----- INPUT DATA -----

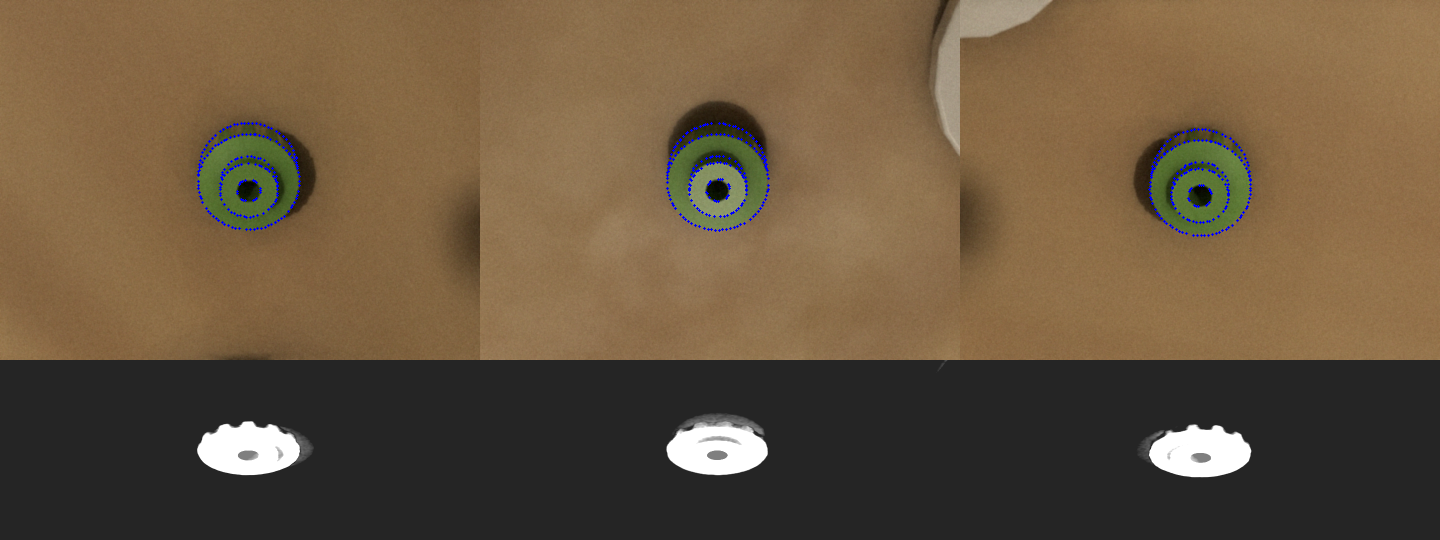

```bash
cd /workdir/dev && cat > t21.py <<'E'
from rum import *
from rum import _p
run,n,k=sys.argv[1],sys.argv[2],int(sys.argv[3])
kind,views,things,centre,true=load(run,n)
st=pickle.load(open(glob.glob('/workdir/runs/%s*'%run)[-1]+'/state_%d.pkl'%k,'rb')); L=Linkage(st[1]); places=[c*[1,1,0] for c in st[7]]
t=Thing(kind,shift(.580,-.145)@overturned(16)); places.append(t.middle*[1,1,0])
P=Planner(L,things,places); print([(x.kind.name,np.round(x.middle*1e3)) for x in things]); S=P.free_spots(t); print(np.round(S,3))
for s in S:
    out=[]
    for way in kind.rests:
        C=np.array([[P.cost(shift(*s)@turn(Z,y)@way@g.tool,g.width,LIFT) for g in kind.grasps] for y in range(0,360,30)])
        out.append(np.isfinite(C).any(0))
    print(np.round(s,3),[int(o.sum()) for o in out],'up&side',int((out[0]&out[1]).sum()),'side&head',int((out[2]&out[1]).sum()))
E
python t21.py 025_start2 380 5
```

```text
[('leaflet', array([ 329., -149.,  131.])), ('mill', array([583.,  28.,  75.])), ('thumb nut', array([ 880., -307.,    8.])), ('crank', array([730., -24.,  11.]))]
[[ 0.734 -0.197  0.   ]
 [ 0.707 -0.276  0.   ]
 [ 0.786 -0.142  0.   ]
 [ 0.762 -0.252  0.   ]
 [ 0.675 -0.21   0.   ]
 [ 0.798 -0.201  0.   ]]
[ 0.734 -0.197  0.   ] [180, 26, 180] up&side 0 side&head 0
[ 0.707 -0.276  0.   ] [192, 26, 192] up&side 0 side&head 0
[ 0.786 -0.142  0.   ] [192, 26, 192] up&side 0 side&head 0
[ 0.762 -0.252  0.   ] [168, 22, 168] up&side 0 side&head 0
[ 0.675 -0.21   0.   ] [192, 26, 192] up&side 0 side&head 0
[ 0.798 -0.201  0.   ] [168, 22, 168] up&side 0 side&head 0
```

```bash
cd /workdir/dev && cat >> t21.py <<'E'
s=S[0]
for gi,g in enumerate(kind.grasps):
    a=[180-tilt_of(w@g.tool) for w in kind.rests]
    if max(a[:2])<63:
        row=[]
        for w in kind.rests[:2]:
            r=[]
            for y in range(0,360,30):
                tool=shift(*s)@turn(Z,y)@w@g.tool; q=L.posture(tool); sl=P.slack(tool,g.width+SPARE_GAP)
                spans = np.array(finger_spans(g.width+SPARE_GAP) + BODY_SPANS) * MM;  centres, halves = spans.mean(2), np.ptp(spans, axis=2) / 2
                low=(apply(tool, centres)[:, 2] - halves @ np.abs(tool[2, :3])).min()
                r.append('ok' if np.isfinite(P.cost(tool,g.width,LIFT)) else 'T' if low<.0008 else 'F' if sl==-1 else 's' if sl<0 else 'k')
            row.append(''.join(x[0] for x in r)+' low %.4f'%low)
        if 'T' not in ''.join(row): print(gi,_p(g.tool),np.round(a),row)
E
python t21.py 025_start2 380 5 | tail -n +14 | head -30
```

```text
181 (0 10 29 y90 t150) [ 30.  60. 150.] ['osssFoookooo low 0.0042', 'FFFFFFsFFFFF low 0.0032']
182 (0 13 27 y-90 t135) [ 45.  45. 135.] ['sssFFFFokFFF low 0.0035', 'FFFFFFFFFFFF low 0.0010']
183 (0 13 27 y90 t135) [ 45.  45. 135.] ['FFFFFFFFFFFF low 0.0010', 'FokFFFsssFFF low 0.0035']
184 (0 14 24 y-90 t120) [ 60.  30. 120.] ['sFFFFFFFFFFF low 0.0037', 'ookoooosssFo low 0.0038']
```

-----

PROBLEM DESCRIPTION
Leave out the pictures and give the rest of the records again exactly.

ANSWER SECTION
```bash
cd /workdir/dev && cat > t21.py <<'E'
from rum import *
from rum import _p
run,n,k=sys.argv[1],sys.argv[2],int(sys.argv[3])
kind,views,things,centre,true=load(run,n)
st=pickle.load(open(glob.glob('/workdir/runs/%s*'%run)[-1]+'/state_%d.pkl'%k,'rb')); L=Linkage(st[1]); places=[c*[1,1,0] for c in st[7]]
t=Thing(kind,shift(.580,-.145)@overturned(16)); places.append(t.middle*[1,1,0])
P=Planner(L,things,places); print([(x.kind.name,np.round(x.middle*1e3)) for x in things]); S=P.free_spots(t); print(np.round(S,3))
for s in S:
    out=[]
    for way in kind.rests:
        C=np.array([[P.cost(shift(*s)@turn(Z,y)@way@g.tool,g.width,LIFT) for g in kind.grasps] for y in range(0,360,30)])
        out.append(np.isfinite(C).any(0))
    print(np.round(s,3),[int(o.sum()) for o in out],'up&side',int((out[0]&out[1]).sum()),'side&head',int((out[2]&out[1]).sum()))
E
python t21.py 025_start2 380 5
```

```text
[('leaflet', array([ 329., -149.,  131.])), ('mill', array([583.,  28.,  75.])), ('thumb nut', array([ 880., -307.,    8.])), ('crank', array([730., -24.,  11.]))]
[[ 0.734 -0.197  0.   ]
 [ 0.707 -0.276  0.   ]
 [ 0.786 -0.142  0.   ]
 [ 0.762 -0.252  0.   ]
 [ 0.675 -0.21   0.   ]
 [ 0.798 -0.201  0.   ]]
[ 0.734 -0.197  0.   ] [180, 26, 180] up&side 0 side&head 0
[ 0.707 -0.276  0.   ] [192, 26, 192] up&side 0 side&head 0
[ 0.786 -0.142  0.   ] [192, 26, 192] up&side 0 side&head 0
[ 0.762 -0.252  0.   ] [168, 22, 168] up&side 0 side&head 0
[ 0.675 -0.21   0.   ] [192, 26, 192] up&side 0 side&head 0
[ 0.798 -0.201  0.   ] [168, 22, 168] up&side 0 side&head 0
```

```bash
cd /workdir/dev && cat >> t21.py <<'E'
s=S[0]
for gi,g in enumerate(kind.grasps):
    a=[180-tilt_of(w@g.tool) for w in kind.rests]
    if max(a[:2])<63:
        row=[]
        for w in kind.rests[:2]:
            r=[]
            for y in range(0,360,30):
                tool=shift(*s)@turn(Z,y)@w@g.tool; q=L.posture(tool); sl=P.slack(tool,g.width+SPARE_GAP)
                spans = np.array(finger_spans(g.width+SPARE_GAP) + BODY_SPANS) * MM;  centres, halves = spans.mean(2), np.ptp(spans, axis=2) / 2
                low=(apply(tool, centres)[:, 2] - halves @ np.abs(tool[2, :3])).min()
                r.append('ok' if np.isfinite(P.cost(tool,g.width,LIFT)) else 'T' if low<.0008 else 'F' if sl==-1 else 's' if sl<0 else 'k')
            row.append(''.join(x[0] for x in r)+' low %.4f'%low)
        if 'T' not in ''.join(row): print(gi,_p(g.tool),np.round(a),row)
E
python t21.py 025_start2 380 5 | tail -n +14 | head -30
```

```text
181 (0 10 29 y90 t150) [ 30.  60. 150.] ['osssFoookooo low 0.0042', 'FFFFFFsFFFFF low 0.0032']
182 (0 13 27 y-90 t135) [ 45.  45. 135.] ['sssFFFFokFFF low 0.0035', 'FFFFFFFFFFFF low 0.0010']
183 (0 13 27 y90 t135) [ 45.  45. 135.] ['FFFFFFFFFFFF low 0.0010', 'FokFFFsssFFF low 0.0035']
184 (0 14 24 y-90 t120) [ 60.  30. 120.] ['sFFFFFFFFFFF low 0.0037', 'ookoooosssFo low 0.0038']
```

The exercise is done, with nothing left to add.